Even more, the proliferation of translations of the Bible throughout the world among those who have no Bible is often the result of ABS/UBS efforts.

Many churches, many institutions, many homes are stocked with Bibles that come from the ABS.

Fea tells a long and detailed story but my point is not just that story, which I will summarize quickly, but to highlight emphases in the story of the ABS that illustrates US church history and the politics of American Christianity today. Here is the big picture — ABS was originally evangelical, became far more mainline in the 20th Century, and at the present has shifted back to the evangelical. Here is Fea’s summary:

Moreover, the ABS, as a national Bible society would continue to try to position itself at the center of American culture. In the nineteenth century, the ABS was an evangelical benevolent society in an evangelical culture. For most of the twentieth century the ABS gravitated to the cultural power of the historic Protestant mainline. Today in a much more heterogeneous American society where there is no one manifestation of Christianity with the power to shape the culture in the way that evangelicals did in the nineteenth century and the Protestant mainline did in the twentieth century the ABS has decided to work most closely with institutions, organizations, and communities that have strong evangelical sympathies (310).

There is not a little bit of politics at work in both translations and in the distribution of Bibles. Now to some summary observations:

First, from the beginning the mission of the ABS was (1) to distribute Bibles for the purpose of redemption and (2) only through the Bible could America become the nation God wanted it to be. As Fea puts it, “God and country.”

Over the years, ABS has had one plan after another to distribute a Bible in every home in the USA. It sells Bibles and it generates donations and distributes many Bibles free.

Second, the big picture of ABS: First, the American Bible Society has always been a Christian organization that is interdenominational in scope. Second, the American Bible Society has always sought to work from a position of religious and cultural power in the United States. Third, the American Bible Society has always been at the forefront of innovation, both in American Christianity and the nation as a whole. Fourth, the American Bible Society has struggled over the years to define its organizational identity (points from p. 6).

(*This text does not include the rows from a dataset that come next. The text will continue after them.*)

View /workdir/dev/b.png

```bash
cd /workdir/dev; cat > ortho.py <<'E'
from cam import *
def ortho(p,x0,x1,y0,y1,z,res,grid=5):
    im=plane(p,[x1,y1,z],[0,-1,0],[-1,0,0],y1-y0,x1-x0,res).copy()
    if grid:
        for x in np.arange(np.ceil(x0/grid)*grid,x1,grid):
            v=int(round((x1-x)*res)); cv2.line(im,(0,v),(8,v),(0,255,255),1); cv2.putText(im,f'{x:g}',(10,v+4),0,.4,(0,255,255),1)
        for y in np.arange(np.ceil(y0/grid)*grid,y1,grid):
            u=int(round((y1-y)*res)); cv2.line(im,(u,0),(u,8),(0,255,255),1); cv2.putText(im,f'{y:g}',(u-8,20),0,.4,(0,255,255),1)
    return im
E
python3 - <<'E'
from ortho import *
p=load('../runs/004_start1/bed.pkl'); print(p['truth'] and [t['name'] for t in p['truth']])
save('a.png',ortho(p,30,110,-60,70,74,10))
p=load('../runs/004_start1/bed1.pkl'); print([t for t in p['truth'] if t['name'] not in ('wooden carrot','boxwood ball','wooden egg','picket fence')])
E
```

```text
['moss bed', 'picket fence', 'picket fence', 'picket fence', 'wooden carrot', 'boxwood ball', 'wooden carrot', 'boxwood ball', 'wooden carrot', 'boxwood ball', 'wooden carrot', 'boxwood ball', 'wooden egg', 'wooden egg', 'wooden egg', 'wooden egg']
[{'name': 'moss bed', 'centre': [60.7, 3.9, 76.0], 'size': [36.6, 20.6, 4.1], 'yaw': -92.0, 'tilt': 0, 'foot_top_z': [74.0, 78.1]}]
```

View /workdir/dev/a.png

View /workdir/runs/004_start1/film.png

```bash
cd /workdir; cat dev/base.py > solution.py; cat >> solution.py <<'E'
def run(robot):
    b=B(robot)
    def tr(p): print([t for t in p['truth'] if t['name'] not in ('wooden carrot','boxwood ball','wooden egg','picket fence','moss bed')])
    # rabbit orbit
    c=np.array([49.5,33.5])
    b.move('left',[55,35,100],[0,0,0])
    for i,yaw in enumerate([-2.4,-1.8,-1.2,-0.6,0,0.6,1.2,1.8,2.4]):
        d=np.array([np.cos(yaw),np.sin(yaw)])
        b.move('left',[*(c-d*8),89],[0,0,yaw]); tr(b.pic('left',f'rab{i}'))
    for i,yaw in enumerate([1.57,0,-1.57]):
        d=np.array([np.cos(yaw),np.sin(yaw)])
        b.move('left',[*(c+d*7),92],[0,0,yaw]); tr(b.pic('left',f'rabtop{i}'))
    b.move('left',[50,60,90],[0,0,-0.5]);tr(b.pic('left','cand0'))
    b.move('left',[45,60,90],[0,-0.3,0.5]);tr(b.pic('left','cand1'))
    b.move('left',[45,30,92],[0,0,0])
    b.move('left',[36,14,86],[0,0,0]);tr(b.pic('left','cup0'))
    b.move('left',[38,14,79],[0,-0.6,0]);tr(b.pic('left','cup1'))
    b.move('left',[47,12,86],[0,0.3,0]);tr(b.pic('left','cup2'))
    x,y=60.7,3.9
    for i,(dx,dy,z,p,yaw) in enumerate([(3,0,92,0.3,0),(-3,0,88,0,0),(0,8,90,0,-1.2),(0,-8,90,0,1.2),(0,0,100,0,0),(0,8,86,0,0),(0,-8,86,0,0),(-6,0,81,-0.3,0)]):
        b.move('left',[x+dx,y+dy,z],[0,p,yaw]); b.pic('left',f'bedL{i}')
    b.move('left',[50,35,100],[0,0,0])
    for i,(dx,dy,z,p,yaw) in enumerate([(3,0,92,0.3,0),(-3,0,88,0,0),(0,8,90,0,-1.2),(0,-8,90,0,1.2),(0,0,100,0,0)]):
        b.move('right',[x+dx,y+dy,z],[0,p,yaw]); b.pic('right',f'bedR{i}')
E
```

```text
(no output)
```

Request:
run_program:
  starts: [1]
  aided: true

Third, it settled for some time as a Protestant organization and has had over time difficulty in its relationship to the Roman Catholic Church. Its more recent shift has been toward the evangelical wing of the American church, and some of Fea’s descriptions reveal some political maneuvering for control. The mission shifted slightly from distribution to experiencing the Bible’s life-changing message.

Fourth, social movements and crises generate special needs for Bibles: slaves (a Bible for all slaves, but slaveowners didn’t want that message getting to the slaves, so ABS formed a separate organization for slaves and Southern African Americans after the Civil War), the Civil War (a Bible for both sides, peace comes by following the Bible), immigration (a Bible for as many as possible because it alone can bring redemption and national unity), other countries (establish Bible Society Bibles for each language in the world — Middle East, China, Mexico), WW1, WW2, Viet Nam (soldiers need Bibles), post WW2 Germany (the Bible is the answer for Germans).

Fifth, ABS produced a Bible of its own: originally in the NT called Good News for Modern Man, and then later the whole Bible in The Good News Bible (TEV). Both were criticized heavily by fundamentalist evangelicals (a not uncommon feature of fundamentalist evangelicals when new translations appear) but they have been distributed in the millions and millions.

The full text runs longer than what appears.